Concorde set for take-off after £17m modifications

British Airways hopes to put Concorde back into passenger service by the spring following a modification programme costing £17m.

British Airways hopes to put Concorde back into passenger service by the spring following a modification programme costing £17m.

Work has now started at Heathrow Airport on fitting new linings made from a kevlar and rubber compound to fuel tanks on Alpha Foxtrot, one of BA's seven Concordes.

The linings are designed to contain the fuel should the wing skin be punctured, preventing any repetition of the devastating fire that brought down the Air France Concorde which crashed near Paris last July, killing all 109 people on board as well as four on the ground.

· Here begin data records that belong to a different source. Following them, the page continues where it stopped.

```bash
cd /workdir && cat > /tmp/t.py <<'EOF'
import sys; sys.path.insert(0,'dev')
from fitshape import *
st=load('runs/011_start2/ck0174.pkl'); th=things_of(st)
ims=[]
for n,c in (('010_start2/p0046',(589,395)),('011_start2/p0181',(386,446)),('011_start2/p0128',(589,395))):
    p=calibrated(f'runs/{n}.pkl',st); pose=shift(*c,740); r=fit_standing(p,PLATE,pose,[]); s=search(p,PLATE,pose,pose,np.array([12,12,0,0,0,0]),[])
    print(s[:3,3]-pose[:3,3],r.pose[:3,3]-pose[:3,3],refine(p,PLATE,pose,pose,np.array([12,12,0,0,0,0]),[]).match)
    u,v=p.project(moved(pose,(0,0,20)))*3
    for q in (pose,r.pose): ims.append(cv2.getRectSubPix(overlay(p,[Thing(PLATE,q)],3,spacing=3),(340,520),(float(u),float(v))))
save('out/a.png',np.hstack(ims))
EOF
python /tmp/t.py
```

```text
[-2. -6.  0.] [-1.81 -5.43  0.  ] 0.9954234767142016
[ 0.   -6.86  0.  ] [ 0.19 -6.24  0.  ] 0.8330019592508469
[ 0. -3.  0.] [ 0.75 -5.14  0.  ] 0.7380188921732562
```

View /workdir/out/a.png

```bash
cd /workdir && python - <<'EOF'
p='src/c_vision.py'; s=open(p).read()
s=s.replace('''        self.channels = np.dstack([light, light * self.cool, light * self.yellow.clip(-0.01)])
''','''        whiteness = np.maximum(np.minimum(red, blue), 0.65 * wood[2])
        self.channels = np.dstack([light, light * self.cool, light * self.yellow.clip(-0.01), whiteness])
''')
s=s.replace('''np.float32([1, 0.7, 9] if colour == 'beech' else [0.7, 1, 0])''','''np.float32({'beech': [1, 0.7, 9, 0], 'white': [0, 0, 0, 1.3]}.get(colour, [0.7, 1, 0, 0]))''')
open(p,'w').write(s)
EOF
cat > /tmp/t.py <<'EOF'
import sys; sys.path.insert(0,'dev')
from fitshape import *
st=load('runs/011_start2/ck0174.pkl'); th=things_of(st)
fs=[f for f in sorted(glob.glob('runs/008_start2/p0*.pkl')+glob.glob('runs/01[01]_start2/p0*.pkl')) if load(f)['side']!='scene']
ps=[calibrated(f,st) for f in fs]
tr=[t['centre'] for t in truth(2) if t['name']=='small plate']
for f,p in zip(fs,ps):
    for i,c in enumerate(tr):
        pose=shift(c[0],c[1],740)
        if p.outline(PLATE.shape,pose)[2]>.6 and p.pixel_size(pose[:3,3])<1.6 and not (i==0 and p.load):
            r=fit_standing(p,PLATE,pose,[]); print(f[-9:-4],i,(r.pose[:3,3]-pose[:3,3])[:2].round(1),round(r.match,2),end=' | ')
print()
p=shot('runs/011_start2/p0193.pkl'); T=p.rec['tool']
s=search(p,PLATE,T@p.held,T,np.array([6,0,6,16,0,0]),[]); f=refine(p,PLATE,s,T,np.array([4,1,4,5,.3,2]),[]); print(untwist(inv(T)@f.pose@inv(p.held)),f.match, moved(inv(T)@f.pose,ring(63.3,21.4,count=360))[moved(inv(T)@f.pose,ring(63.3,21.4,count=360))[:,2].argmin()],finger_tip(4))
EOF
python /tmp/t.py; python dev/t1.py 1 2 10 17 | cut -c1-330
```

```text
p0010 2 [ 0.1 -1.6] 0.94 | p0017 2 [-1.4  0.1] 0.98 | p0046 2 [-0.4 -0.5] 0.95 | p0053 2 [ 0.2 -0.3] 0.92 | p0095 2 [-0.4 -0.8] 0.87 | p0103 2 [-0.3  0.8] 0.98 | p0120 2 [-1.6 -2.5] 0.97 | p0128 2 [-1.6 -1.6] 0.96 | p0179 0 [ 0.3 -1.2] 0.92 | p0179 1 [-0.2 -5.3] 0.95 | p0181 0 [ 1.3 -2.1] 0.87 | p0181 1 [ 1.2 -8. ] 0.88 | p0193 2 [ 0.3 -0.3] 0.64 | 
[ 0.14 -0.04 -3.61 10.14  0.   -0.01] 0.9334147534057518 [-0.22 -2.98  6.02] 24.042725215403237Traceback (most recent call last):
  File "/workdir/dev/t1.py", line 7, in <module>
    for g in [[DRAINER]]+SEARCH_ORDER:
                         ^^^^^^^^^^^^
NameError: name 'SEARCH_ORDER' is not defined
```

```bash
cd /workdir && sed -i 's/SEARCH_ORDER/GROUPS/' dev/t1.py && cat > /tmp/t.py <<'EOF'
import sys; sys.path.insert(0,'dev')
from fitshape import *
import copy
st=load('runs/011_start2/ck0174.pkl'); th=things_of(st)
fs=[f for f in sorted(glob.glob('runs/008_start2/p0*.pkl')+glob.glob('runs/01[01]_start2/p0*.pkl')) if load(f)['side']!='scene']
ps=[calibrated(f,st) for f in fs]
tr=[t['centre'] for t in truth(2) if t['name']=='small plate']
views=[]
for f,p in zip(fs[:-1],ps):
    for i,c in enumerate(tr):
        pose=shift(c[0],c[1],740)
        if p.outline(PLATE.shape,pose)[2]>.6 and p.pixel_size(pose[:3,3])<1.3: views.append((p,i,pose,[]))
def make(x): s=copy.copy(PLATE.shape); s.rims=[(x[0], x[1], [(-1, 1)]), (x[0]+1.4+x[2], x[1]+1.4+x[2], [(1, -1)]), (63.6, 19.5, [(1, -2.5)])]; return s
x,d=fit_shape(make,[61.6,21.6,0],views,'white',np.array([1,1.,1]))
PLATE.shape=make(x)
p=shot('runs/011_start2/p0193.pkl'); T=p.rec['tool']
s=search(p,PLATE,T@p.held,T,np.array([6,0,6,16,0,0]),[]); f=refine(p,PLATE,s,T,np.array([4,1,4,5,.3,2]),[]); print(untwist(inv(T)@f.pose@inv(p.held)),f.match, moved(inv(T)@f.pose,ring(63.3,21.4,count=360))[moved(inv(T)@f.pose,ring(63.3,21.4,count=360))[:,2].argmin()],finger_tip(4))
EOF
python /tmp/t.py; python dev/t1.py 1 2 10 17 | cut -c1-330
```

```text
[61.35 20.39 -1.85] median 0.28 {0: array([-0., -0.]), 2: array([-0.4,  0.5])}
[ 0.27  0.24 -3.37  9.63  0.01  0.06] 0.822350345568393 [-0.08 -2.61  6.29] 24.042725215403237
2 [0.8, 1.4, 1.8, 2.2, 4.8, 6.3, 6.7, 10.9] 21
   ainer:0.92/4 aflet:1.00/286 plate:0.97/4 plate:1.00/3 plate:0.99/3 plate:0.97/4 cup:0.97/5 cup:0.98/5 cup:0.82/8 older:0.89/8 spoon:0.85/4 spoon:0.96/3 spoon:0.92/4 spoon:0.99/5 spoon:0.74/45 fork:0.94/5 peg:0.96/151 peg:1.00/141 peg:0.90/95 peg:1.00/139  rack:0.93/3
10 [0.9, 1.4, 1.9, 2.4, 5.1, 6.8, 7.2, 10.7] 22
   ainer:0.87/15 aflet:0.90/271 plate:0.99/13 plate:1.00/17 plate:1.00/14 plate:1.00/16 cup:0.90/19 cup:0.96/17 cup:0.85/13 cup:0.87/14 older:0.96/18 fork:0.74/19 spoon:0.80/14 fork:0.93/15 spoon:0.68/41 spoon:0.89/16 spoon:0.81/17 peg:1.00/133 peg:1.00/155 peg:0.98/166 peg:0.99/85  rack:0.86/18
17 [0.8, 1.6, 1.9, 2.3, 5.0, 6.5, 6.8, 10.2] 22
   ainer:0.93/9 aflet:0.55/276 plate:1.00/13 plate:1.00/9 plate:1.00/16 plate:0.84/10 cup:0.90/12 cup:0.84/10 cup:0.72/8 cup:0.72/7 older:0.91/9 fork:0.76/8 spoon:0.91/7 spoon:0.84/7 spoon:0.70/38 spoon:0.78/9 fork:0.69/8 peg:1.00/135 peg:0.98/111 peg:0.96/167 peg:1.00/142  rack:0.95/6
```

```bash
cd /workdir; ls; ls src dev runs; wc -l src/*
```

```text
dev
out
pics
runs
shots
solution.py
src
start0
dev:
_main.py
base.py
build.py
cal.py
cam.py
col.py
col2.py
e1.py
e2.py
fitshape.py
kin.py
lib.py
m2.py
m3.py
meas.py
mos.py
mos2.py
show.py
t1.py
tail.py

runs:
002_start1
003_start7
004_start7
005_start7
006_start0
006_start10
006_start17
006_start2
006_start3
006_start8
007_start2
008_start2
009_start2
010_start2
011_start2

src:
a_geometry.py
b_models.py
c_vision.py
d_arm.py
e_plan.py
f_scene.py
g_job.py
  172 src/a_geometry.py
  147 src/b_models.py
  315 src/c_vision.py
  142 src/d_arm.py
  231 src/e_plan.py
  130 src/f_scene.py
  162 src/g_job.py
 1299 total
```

It will take a BA team of 40 engineers between eight and 10 weeks to carry out alterations to each of the seven Concordes.

While Air France carries out tests on the ground in southern France, BA will do airborne tests using Alpha Foxtrot.

If there are no complications, both airlines will get back their Concorde airworthiness certificates and passenger services can resume.

Captain Mike Bannister, 51, BA's Concorde chief pilot, says: "This is very much a team effort and everyone on both sides of the Channel is working really hard to get Concorde back into the air.

"We are hoping that a BA Concorde can take off at the same time as an Air France one when commercial services resume - it would underscore how well we have all worked together.

"Hopefully, I shall be flying the first test flight and the first passenger flight and I'm really looking forward to it."

Capt Bannister, who has been with BA since 1969, added: "We will initially be operating one London-New York return flight a day and plan to go back to the usual two returns a day schedule by late summer or early autumn. Some time after that, we plan to resume Concorde flights to Barbados."